Lazar, a former official with the city’s Department of Buildings and state Office of Mental Health and currently a consultant, was ardently backed by Assemblyman Dov Hikind, a powerful figure in Borough Park for nearly 30 years, as well as by Liu, Assembly Speaker Sheldon Silver and many local legislators.

Greenfield was backed by Mayor Michael Bloomberg and the chairman of the Brooklyn Democratic organization, Vito Lopez. He also got the endorsement of Connecticut Sen. Joseph Lieberman, for whom Greenfield was deputy director of finance when Lieberman ran for president in 2004.

Political consultant Hank Sheinkopf, who was not involved in the Council race, said the results suggested a “generation shift,” in that a young upstart was able to overcome the opposition of a powerbroker like Hikind, other local elected officials and community leaders and the Jewish Press newspaper, which endorsed Lazar.

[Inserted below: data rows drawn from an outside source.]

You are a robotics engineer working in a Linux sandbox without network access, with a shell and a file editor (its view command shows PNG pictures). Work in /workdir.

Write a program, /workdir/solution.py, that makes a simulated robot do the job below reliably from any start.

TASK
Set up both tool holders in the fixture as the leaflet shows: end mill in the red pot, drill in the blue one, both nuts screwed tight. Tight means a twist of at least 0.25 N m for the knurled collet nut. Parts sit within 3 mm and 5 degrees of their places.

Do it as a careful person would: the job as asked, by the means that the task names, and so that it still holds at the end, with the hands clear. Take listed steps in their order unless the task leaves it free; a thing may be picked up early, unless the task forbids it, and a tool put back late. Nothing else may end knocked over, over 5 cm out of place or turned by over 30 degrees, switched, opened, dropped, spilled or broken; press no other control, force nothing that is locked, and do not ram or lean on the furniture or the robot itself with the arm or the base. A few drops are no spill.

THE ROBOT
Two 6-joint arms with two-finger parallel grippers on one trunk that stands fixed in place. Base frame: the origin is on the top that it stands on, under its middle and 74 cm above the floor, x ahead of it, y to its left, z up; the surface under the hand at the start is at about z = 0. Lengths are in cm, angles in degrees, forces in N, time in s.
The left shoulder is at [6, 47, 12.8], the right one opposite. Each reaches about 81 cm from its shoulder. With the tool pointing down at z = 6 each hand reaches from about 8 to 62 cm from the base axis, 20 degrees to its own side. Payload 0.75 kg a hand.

“There may very well be a generational shift of power going on in Borough Park as with other ethnic groups such as blacks, Latinos, in which the old leaders may not be as powerful,” said Sheinkopf. “It may also in fact herald the arrival of the Sephardic community as not just a fundraising bloc but as a power bloc.”

Hikind had featured Lazar twice on his weekly radio program and in some interviews dismissed the record of Greenfield, who had briefly been his chief of staff in 2001. Greenfield told The New York Times he was in the process of quitting that job when Hikind fired him.

The councilman-elect on Wednesday morning said he had received a congratulatory call from Lazar and from many other elected officials, including Bloomberg, but had not heard from Hikind.

But he said he expected any bad feelings between them to dissipate as he assumed office.

“Campaigns by their very nature unfortunately get a little bit messy, and from my perspective as a candidate there was quite a bit of negativity out there,” said Greenfield. “But as an elected official I don’t take any of this personally. It’s our job to put these things aside. … I’m looking forward to our working together to improve the community.”

Lazar did not respond to several messages seeking comment on Wednesday. In a brief e-mailed statement, Hikind said "I wish Councilman-elect David Greenfield luck in his new capacity as the City Council representative for our community." A spokeswoman said he would have no further comment.

Sheinkopf said that Hikind will remain “a very powerful figure” in the district.

“This is not the best day for him, but never count this guy out. That would be a mistake.”

When asked if he expected a serious challenge in November’s election from the same forces that opposed him this time, Greenfield said, “What I’m focused on is doing a good job over the next year. I’m confident that people will be satisfied with the job I am doing.”